As shown in FIG. 11, a dioxins analyzer according to the present embodiment is composed integrally of a sampling pipe 13 for directly sampling a combustion gas 11 containing dioxins, which has been discharged from an incinerator, a thermal decomposition furnace, or a melting furnace, from inside the furnace, the sampling pipe 13 having a filter (not shown) at its front end; ejection means 19 for ejecting the sampled gas 15 containing the dioxins into a vacuum chamber 18 with the use of a nozzle 17 having a pulse valve 17 a for forming a supersonic jet 16; laser applicator means 22 borne on an optical bench 40 for applying laser light 20 of a broad spectral width into the ejected supersonic jet 16 to form molecular ions 21 of homologues of the dioxins during a resonance enhanced ionization process; a reflectron type time-of-flight mass spectrometer 24 for analyzing the dioxins in a flying tube 41, in which the resulting molecular ions 21 fly, the spectrometer 24 having an ion detector 23 and a reflectron 42; and an information processor 29 for processing information detected by the ion detector. Concretely, the analyzer of a compact size measuring 2 m in height, 1.5 m in width, and 2 m in length, for example, can be provided. Such an analyzer is installed near the furnace to analyze homologues of dioxins in the combustion gas 11 instantaneously and directly. In FIG. 1, the numeral 43 denotes a gate valve, 44 and 45 evacuation means for reducing the pressure inside the vacuum chamber 18 and the flying tube 41, 46 a vacuum evacuation system power source control panel, and 47 a laser system power source. The laser applicator means 22 on the optical bench 40, and the mass spectrometer 24 are disposed on the same frame. Compared with a case in which they are disposed on different frames, therefore, wavelength correction responsive to vibrations inherent in respective frames is unnecessary, and the improvement of sensitivity can be achieved.
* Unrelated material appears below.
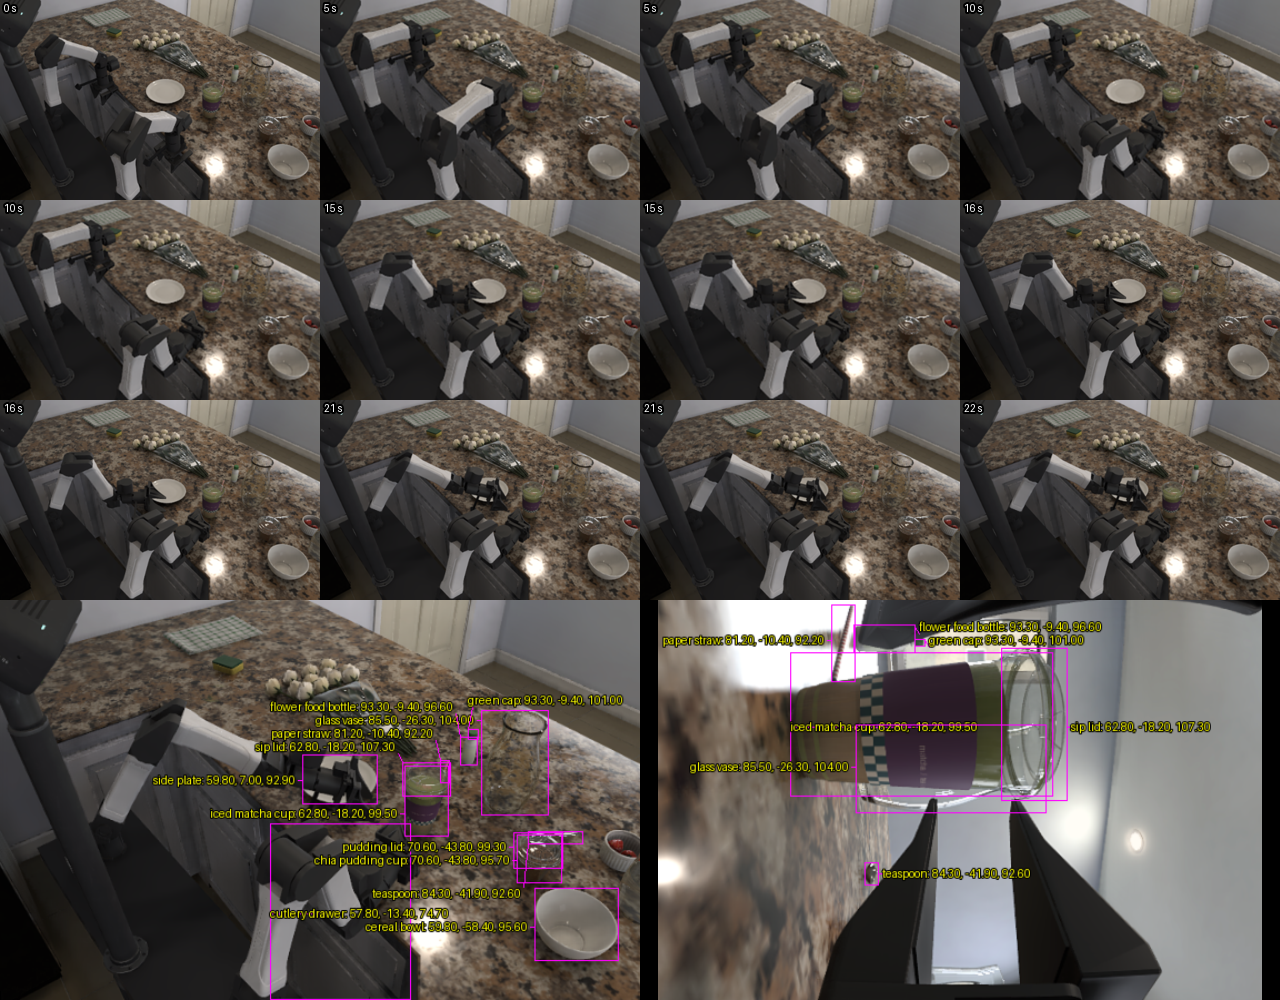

According to the invention, the mass spectrometer 24 used is of the reflectron type designed to increase the detection sensitivity. This spectrometer is based on the following principle: Of the ions having the same mass, ions with greater (smaller) translation energies enter an electric field more deeply (more shallowly) before being reflected, thereby flying over an effectively longer (shorter) distance. Thus, ions with different energies can be gathered in the detector at the same time. To prevent deterioration of the ion detector (MCP) 23 by the organic gas in the sample, the evacuation means with a sufficient capacity can be used.

In the above configuration, the interior of the vacuum chamber 18 is 10−5 torr (1.33×10−3 Pa), and the interior of the flying tube 41 is 10−7 torr (1.33×10−5 Pa).

As noted above, the use of the dioxins analyzer of the invention makes it possible to simultaneously ionize and measure the homologues of dioxins without scanning laser wavelengths. With the conventional measurement of only a single substance by selective ionization, it is difficult to distinguish between an actual decrease in the concentration of the target substance in the furnace and an apparent decrease in the concentration of the target molecules introduced into the measuring device because of an abnormality during sampling. This problem is solved by the invention that directly analyzes dioxins.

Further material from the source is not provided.